Comment by InsideOutSanta
1 day ago
> the structure feels too consistent to be random
I don't see how it could be random, regardless of whether it is an actual language. Humans are famously terrible at generating randomness.
1 day ago
> the structure feels too consistent to be random
I don't see how it could be random, regardless of whether it is an actual language. Humans are famously terrible at generating randomness.
The kind of "randomness" hardly compatible with language-like structure could arise from choosing the glyphs according to purely graphical concerns, "what would look nice here", lines being too long or too short, avoiding repeating sequences or, to the contrary, achieving interesting 2D structures in the text, etc. It's not cryptography-class randomness, but it would be enough to ruin the rather well-expressed structures in the text (see e.g. the transition matrix).

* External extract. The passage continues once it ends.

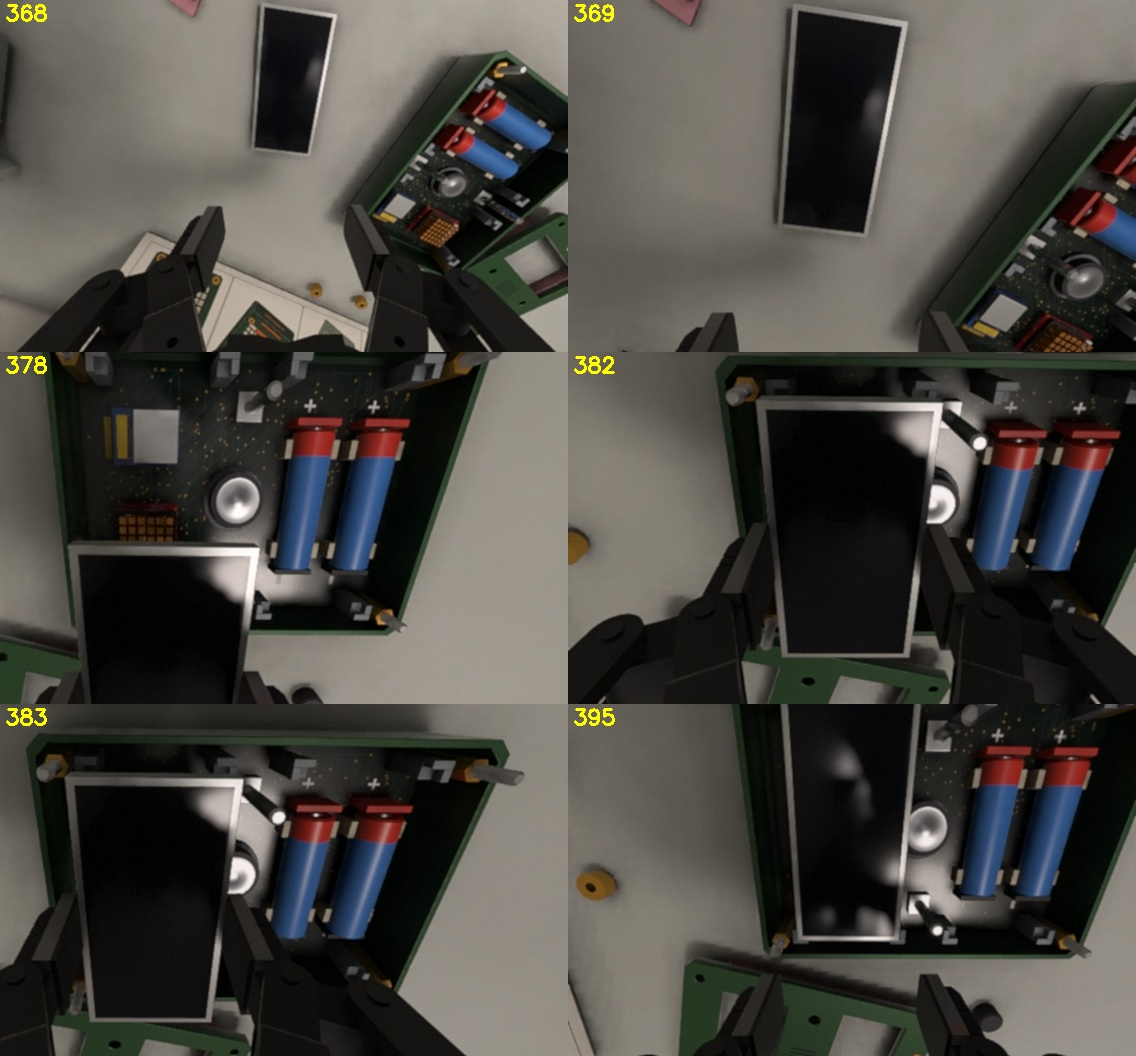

>choosing the glyphs according to purely graphical concerns, "what would look nice here", lines being too long or too short, avoiding repeating sequences or, to the contrary, achieving interesting 2D structures in the text
I wouldn't assume that the writer made decisions based on these goals, but rather that the writer attempted to create a simulacrum of a real language. However, even if they did not, I would expect an attempt at generating a "random" language to ultimately mirror many of the properties of the person's native language.
The arguments that this book is written in a real language rest on the assumption that a human being making up gibberish would not produce something that exhibits many of the properties of a real language; however, I don't see anyone offering any evidence to support this claim.